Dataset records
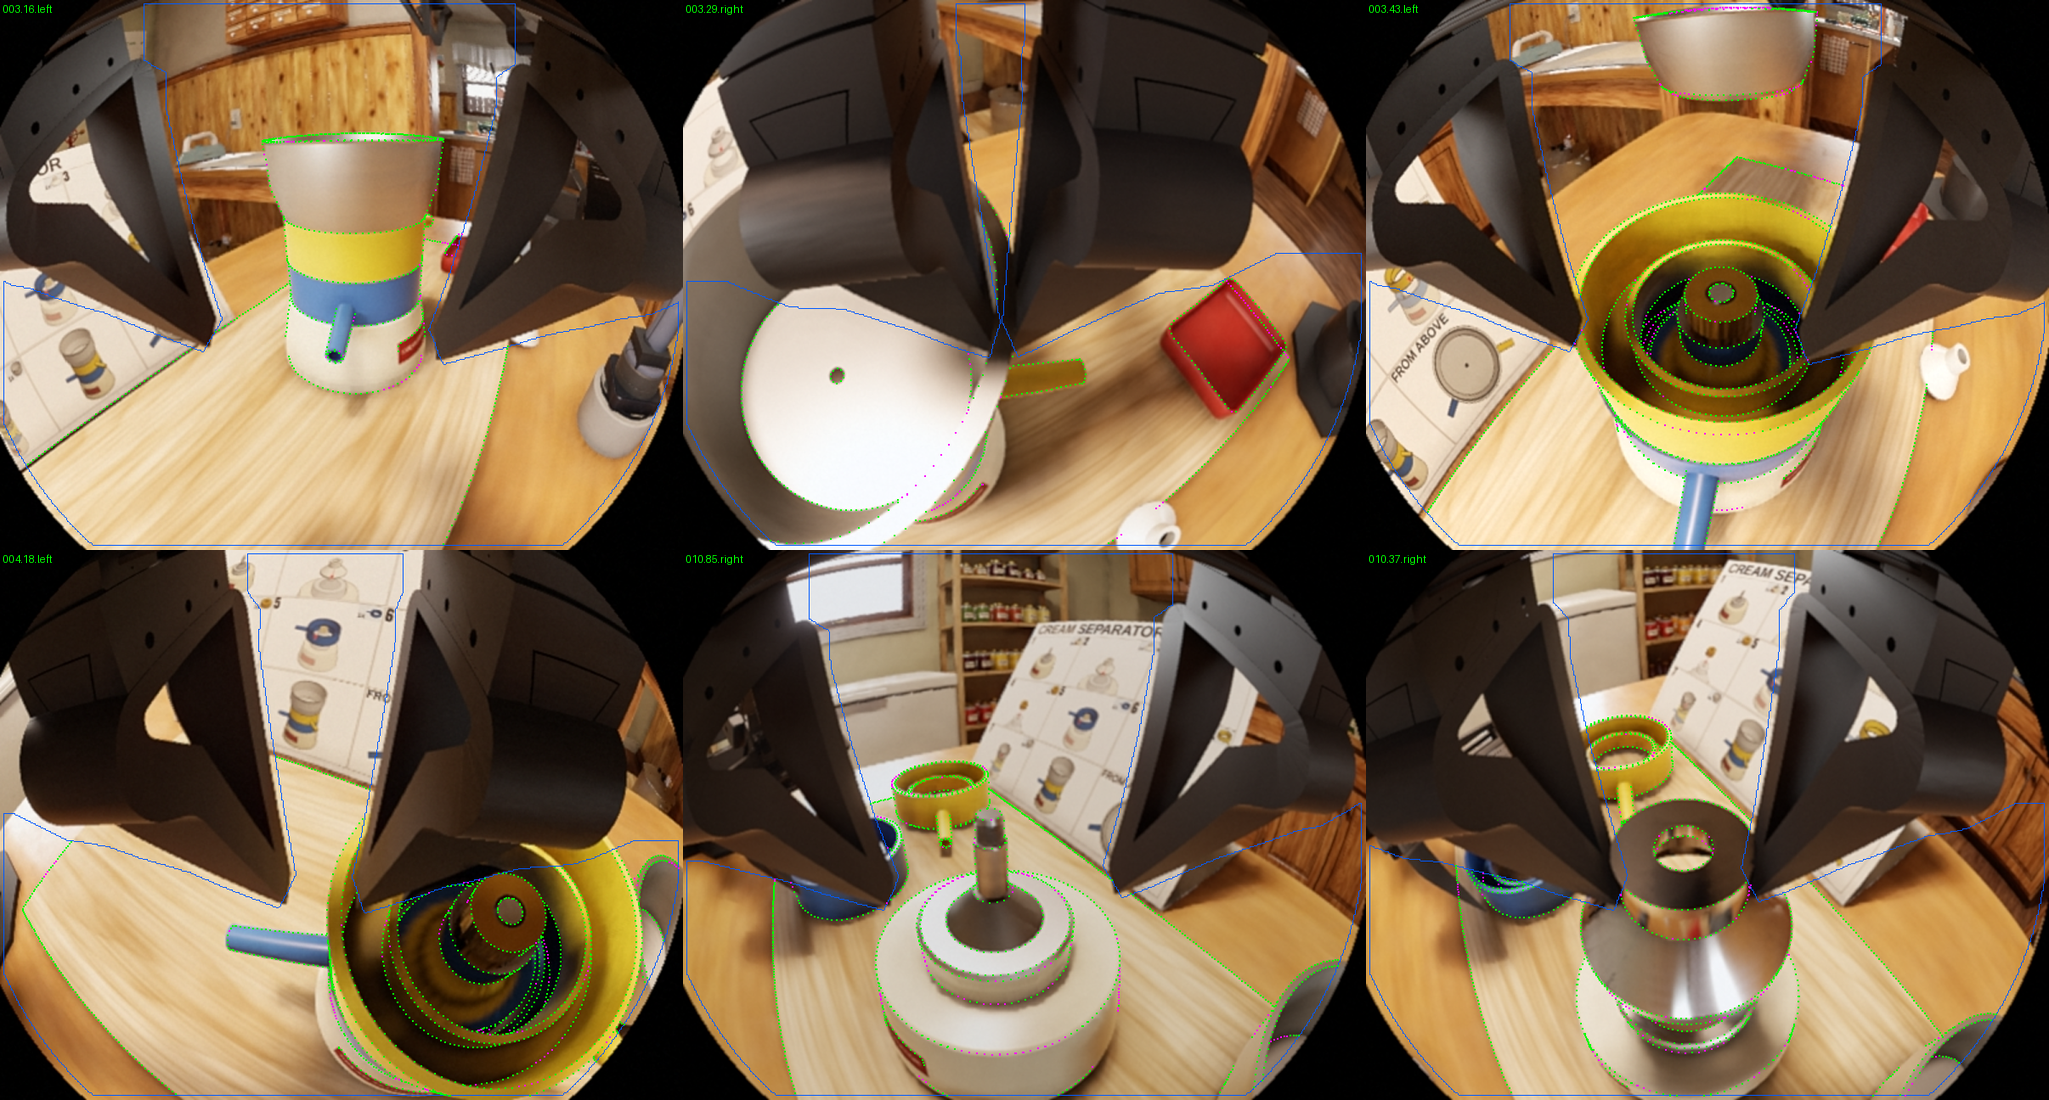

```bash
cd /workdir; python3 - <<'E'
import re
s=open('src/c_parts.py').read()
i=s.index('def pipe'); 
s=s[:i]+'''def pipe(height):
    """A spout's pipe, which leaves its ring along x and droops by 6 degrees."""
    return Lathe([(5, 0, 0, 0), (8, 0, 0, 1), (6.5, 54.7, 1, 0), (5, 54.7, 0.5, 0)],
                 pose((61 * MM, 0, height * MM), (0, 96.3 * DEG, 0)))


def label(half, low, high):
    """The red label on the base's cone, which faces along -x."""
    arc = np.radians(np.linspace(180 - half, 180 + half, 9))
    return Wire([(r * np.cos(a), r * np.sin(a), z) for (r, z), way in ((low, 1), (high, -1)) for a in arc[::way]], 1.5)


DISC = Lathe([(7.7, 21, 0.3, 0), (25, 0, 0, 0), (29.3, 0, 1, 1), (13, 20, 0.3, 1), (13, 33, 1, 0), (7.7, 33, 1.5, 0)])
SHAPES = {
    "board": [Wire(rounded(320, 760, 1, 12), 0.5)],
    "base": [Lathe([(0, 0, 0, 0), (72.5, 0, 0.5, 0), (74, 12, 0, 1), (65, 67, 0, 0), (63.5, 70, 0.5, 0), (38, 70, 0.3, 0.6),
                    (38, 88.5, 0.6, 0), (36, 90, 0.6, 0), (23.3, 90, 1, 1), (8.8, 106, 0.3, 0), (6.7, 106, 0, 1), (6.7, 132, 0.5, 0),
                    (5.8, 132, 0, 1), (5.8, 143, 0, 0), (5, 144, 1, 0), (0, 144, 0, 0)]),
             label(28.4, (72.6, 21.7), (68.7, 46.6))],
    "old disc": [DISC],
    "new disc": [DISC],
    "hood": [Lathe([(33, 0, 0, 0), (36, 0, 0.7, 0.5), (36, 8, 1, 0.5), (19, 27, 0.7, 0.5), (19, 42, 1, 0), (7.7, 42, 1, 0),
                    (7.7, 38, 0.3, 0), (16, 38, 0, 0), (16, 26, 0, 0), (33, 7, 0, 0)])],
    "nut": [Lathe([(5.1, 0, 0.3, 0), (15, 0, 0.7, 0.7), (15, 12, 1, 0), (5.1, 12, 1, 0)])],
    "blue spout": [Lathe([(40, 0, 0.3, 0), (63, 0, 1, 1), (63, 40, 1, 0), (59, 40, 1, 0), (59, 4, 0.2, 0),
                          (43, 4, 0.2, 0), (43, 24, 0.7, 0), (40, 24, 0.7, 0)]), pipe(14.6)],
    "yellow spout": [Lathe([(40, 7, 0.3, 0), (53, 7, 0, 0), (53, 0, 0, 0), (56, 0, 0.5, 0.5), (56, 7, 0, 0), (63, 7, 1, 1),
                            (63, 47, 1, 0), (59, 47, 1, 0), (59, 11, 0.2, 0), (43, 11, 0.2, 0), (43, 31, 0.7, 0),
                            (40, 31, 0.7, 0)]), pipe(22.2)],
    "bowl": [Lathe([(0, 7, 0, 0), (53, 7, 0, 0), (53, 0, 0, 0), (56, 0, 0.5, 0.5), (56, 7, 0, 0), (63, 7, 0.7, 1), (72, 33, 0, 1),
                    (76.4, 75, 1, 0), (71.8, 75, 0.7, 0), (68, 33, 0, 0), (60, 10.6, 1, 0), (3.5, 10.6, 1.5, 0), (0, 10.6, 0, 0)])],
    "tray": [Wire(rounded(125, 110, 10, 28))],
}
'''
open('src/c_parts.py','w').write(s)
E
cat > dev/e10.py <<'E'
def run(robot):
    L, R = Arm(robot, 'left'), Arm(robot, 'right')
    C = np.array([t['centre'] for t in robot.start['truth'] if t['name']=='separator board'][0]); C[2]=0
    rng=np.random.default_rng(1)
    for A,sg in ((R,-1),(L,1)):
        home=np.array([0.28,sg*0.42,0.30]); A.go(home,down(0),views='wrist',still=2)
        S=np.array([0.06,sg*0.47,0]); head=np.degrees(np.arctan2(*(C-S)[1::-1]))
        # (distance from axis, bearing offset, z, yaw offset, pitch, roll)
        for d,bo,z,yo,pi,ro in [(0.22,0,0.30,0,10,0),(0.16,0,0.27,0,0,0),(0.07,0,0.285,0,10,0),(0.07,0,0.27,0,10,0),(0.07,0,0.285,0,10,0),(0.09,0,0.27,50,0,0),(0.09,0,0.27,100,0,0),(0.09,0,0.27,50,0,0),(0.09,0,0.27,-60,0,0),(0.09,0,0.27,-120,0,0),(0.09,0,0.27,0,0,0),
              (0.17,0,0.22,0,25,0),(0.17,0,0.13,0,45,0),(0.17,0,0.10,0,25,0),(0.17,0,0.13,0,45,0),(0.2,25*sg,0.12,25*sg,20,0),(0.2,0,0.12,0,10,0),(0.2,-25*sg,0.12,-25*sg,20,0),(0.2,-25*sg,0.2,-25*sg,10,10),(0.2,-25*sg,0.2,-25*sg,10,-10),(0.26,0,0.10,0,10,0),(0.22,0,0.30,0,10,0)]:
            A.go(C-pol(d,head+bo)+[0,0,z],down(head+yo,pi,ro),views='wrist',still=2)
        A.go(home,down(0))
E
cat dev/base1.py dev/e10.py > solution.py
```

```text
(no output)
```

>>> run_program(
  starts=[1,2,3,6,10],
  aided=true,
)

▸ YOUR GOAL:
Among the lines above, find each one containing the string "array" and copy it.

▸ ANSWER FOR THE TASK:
    C = np.array([t['centre'] for t in robot.start['truth'] if t['name']=='separator board'][0]); C[2]=0
        home=np.array([0.28,sg*0.42,0.30]); A.go(home,down(0),views='wrist',still=2)
        S=np.array([0.06,sg*0.47,0]); head=np.degrees(np.arctan2(*(C-S)[1::-1]))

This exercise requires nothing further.